Peet is an inspiration, and she continues her work and her advocacy through her foundation.

To donate, go to https://www.teamdrea.org/.

“NO ORDINARY CAMPAIGN”
Director: Christopher Burke

Brian Wallach was still relatively young when he, too learned he had ALS, better known as Lou Gehrig’s disease. “No Ordinary Campaign” sees Wallach, a lawyer who worked in the Obama administration, using his voice and his network to lobby Congress to pass new funding to battle the disease—with his supportive wife Sandra Abrevaya ever by his side. Wallach’s former boss Barack Obama shows up in the doc, as do Mark Zuckerberg and Priscilla Chan, whose Chan Zuckerberg Initiative is working to raise money and awareness of this dreadful disease.

“MUTT”
Writer-director: Vuk Lungulov-Klotz

Lio Mehiel stars as Feña, a transgender man whose family and friends struggle with his identity.
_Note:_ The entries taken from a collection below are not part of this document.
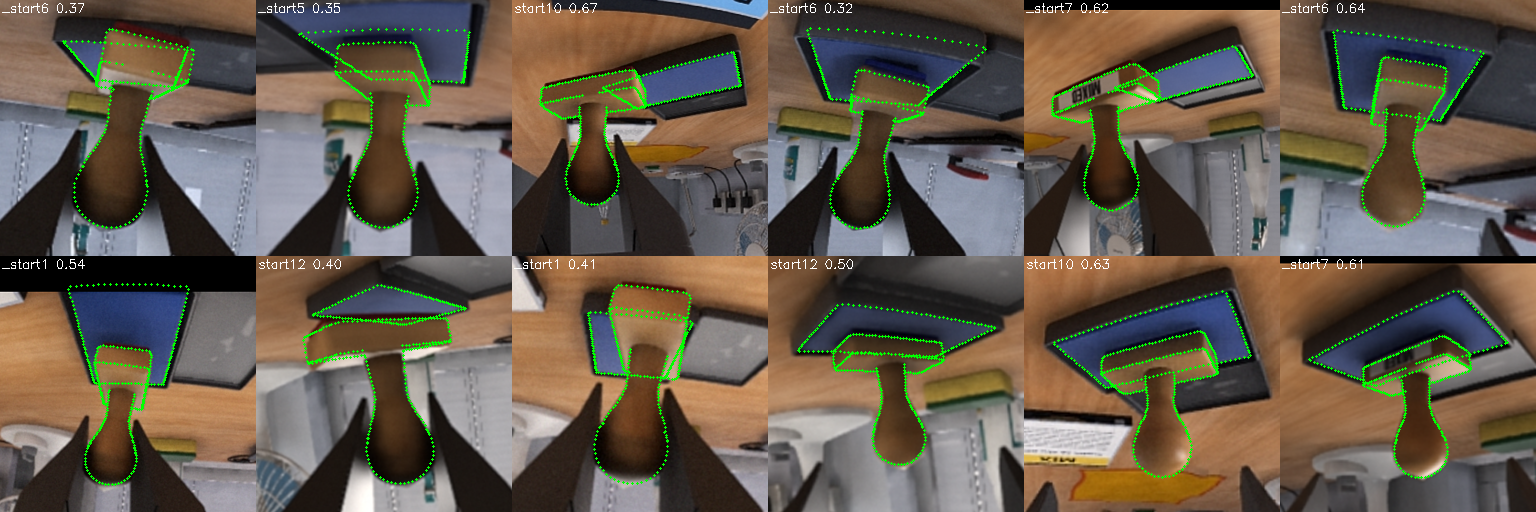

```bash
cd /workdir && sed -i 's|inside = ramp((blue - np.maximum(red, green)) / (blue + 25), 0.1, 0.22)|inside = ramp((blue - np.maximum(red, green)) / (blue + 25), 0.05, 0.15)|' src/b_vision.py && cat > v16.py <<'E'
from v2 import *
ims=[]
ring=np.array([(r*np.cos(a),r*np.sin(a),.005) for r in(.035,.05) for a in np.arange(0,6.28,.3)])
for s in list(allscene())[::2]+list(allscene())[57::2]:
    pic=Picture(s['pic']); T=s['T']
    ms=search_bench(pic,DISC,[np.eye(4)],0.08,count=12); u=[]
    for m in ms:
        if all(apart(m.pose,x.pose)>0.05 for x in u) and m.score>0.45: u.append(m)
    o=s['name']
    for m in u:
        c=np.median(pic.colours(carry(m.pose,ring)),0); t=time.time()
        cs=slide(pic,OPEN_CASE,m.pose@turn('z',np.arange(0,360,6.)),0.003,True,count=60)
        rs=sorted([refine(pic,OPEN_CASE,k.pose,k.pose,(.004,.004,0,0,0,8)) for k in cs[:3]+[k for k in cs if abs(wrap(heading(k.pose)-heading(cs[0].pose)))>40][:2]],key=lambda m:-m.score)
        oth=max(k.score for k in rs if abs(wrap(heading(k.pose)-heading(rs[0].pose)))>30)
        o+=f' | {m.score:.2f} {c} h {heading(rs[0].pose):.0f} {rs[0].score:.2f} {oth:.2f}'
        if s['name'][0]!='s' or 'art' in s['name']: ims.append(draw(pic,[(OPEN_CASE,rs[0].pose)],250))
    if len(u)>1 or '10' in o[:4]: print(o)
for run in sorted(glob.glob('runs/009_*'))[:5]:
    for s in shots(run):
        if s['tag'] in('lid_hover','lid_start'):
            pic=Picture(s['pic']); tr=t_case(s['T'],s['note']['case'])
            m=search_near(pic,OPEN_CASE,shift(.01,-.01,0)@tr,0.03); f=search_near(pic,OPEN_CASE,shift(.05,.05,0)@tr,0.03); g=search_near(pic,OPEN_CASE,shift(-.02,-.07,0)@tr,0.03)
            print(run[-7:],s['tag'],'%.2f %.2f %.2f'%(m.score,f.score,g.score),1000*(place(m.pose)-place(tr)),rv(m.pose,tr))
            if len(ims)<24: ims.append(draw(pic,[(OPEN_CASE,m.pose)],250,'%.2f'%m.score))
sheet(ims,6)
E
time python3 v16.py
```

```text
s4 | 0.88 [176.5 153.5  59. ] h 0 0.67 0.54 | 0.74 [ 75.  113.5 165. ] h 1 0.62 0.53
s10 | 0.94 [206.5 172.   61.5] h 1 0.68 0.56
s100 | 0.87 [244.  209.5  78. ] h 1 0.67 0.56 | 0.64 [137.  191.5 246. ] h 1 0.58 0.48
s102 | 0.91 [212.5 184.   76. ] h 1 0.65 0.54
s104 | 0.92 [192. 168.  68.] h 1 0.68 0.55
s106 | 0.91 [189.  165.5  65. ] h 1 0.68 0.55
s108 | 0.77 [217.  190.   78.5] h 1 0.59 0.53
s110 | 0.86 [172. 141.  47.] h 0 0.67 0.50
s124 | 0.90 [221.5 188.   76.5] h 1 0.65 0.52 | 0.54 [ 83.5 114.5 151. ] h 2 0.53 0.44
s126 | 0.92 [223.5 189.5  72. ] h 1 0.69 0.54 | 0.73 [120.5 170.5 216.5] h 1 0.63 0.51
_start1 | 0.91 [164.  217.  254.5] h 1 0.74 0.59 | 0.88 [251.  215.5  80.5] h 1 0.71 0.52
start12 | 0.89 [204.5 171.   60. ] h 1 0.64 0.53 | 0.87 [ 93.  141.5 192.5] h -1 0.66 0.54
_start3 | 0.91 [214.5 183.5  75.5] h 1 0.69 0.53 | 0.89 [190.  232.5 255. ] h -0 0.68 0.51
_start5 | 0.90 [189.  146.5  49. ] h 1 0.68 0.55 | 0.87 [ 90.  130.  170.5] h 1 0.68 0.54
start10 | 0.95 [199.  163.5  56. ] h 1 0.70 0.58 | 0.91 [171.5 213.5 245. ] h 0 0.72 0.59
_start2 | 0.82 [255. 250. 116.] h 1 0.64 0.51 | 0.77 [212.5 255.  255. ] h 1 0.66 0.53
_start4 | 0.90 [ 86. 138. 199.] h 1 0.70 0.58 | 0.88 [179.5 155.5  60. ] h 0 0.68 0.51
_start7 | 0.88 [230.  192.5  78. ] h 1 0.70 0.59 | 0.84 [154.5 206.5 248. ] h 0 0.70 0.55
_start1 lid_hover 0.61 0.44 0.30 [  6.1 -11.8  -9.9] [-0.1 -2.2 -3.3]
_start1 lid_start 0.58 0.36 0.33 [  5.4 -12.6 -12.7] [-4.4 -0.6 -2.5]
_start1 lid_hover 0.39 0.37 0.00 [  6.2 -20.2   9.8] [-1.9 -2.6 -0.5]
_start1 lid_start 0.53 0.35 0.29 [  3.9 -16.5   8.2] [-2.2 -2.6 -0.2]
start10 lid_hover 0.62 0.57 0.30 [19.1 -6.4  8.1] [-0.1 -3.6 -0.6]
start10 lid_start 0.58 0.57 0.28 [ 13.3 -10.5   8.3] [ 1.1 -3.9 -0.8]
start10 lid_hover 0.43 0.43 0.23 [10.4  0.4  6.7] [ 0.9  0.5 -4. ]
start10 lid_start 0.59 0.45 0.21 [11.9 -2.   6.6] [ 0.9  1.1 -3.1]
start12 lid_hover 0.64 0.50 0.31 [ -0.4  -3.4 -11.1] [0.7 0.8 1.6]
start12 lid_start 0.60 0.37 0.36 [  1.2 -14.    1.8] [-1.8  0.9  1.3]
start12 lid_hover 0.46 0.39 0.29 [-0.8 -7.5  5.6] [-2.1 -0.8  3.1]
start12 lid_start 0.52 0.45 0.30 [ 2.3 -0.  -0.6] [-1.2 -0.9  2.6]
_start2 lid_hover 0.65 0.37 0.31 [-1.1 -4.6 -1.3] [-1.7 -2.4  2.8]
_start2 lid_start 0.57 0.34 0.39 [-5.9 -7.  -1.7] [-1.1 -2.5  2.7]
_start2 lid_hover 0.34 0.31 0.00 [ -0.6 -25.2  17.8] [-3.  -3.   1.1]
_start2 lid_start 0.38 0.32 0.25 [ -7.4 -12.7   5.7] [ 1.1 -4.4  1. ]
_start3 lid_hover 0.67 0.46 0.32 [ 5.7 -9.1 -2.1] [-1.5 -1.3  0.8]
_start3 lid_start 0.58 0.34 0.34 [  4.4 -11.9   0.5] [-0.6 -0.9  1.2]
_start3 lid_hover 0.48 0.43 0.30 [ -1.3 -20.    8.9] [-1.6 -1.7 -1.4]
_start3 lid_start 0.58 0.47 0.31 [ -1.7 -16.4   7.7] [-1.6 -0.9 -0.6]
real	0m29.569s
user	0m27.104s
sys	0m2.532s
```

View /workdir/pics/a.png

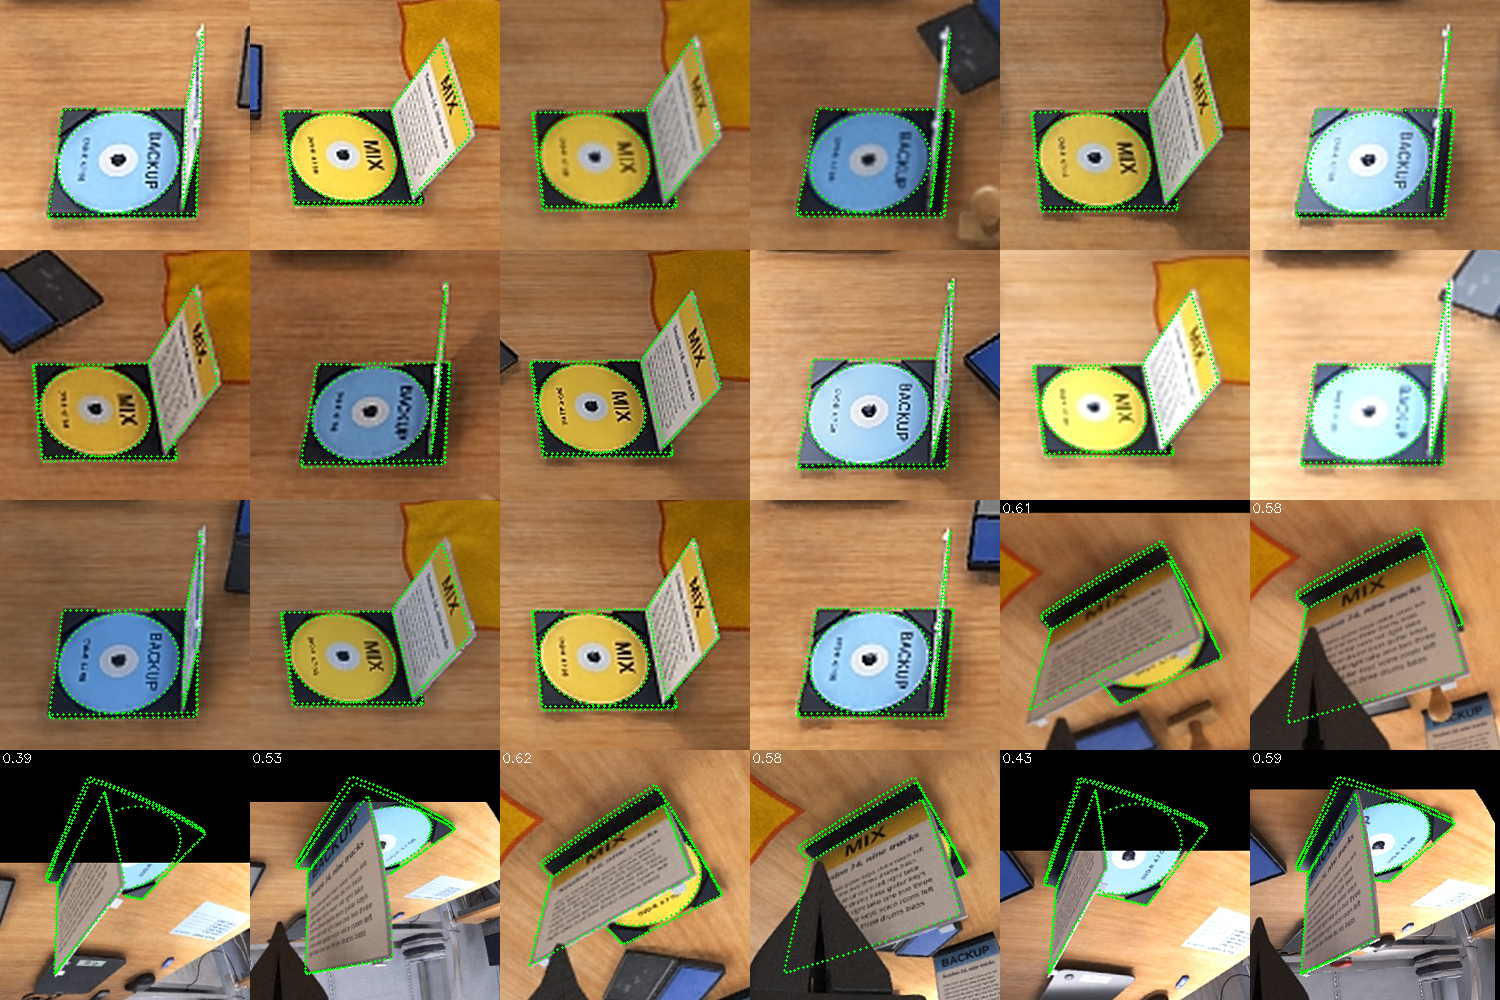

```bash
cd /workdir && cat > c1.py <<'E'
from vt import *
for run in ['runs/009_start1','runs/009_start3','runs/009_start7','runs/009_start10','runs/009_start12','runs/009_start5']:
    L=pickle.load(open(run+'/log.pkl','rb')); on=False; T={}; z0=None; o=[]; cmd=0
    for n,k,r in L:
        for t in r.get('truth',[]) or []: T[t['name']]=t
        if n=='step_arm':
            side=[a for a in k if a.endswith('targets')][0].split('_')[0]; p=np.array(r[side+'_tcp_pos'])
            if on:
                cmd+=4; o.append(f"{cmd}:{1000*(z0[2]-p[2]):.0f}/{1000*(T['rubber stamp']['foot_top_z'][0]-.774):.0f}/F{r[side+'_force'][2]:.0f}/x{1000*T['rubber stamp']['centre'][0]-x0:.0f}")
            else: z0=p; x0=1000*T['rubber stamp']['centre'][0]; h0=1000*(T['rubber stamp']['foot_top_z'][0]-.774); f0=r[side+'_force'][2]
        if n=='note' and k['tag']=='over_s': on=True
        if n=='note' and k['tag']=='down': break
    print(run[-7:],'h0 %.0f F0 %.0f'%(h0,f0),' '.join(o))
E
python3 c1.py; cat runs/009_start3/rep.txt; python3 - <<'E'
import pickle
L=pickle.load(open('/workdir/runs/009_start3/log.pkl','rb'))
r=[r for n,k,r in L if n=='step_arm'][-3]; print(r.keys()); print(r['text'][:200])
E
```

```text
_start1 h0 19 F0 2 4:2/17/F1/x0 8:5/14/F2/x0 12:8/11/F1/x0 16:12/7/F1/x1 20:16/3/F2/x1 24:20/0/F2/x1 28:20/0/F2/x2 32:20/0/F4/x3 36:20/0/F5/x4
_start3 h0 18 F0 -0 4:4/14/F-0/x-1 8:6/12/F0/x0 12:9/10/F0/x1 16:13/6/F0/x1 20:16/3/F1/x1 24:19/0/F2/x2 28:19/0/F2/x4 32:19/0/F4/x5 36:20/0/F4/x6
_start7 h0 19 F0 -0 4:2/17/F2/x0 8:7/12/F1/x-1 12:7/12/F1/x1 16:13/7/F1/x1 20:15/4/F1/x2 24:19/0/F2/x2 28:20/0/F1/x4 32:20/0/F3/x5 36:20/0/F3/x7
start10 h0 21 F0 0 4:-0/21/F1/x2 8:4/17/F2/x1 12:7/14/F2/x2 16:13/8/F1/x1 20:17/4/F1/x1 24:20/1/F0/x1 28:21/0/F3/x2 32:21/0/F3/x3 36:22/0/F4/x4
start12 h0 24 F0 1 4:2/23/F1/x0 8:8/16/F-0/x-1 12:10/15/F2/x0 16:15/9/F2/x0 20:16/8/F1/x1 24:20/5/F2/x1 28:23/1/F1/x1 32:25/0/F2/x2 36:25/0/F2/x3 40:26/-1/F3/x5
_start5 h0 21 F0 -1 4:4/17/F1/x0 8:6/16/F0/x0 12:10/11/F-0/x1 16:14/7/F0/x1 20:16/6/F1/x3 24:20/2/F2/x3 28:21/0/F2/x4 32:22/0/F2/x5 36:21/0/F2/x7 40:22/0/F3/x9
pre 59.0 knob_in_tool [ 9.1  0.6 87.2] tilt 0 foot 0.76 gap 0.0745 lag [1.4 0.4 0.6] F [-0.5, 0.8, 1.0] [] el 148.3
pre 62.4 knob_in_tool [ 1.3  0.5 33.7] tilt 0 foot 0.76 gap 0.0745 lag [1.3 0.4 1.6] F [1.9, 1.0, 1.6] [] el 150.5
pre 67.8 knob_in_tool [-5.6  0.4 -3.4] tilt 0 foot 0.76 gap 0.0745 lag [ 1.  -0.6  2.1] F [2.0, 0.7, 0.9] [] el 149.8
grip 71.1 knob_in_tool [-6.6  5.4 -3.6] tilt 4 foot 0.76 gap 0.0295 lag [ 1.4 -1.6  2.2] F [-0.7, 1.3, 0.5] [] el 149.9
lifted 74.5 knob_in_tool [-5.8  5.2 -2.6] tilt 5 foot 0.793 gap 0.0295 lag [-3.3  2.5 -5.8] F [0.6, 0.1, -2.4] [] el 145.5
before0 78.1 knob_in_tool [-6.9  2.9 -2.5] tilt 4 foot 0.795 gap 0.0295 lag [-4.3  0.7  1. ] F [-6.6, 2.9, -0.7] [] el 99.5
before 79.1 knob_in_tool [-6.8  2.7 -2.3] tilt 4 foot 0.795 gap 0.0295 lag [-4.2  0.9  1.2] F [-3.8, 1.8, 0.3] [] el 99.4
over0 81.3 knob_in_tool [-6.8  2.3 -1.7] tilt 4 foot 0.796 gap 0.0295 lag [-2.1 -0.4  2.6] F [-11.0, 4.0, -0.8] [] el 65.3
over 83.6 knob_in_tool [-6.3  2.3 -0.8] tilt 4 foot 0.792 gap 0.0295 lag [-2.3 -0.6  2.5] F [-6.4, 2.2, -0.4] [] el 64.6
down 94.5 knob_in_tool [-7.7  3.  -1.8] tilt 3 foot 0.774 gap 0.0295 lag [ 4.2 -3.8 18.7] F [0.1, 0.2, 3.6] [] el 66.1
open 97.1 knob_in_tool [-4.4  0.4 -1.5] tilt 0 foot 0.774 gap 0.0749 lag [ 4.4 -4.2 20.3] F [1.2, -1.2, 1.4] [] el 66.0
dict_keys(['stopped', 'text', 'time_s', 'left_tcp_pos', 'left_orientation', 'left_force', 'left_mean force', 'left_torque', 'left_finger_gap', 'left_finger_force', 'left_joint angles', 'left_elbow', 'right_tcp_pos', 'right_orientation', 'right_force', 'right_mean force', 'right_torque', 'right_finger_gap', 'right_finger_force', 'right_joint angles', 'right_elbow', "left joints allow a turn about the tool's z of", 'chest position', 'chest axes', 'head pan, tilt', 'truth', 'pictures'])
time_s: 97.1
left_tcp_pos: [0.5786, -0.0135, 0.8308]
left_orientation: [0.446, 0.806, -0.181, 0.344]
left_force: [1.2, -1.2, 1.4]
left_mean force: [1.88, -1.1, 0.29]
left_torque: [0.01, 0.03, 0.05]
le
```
Early on, Feña runs across an old boyfriend from the time when he was still a girl. This relationship is tender, with the former beaux still attracted to the soul within the body that is now far more masculine. Mehiel is stunning in their performance as Feña, and the film walks a very tight line between drama, dark comedy and an entreaty to empathy (featured image).

“THE GOLDEN CAGE”
Writers-Directors: Francisco Lopez, Mitchka Saberi

In this rather touching short drama, Vilma Vega and Alex Borbon star as a mother and son on opposite sides of the Mexican border traveling to meet one another. We see the son commence his journey in his truck in the United States while his mother boards a bus in Mexico. The story will end in a touchingly unexpected way, with directors Lopez and Saberi using a drone shot to remind us that national borders are arbitrary—and often cut through families caught in the middle of such boundaries.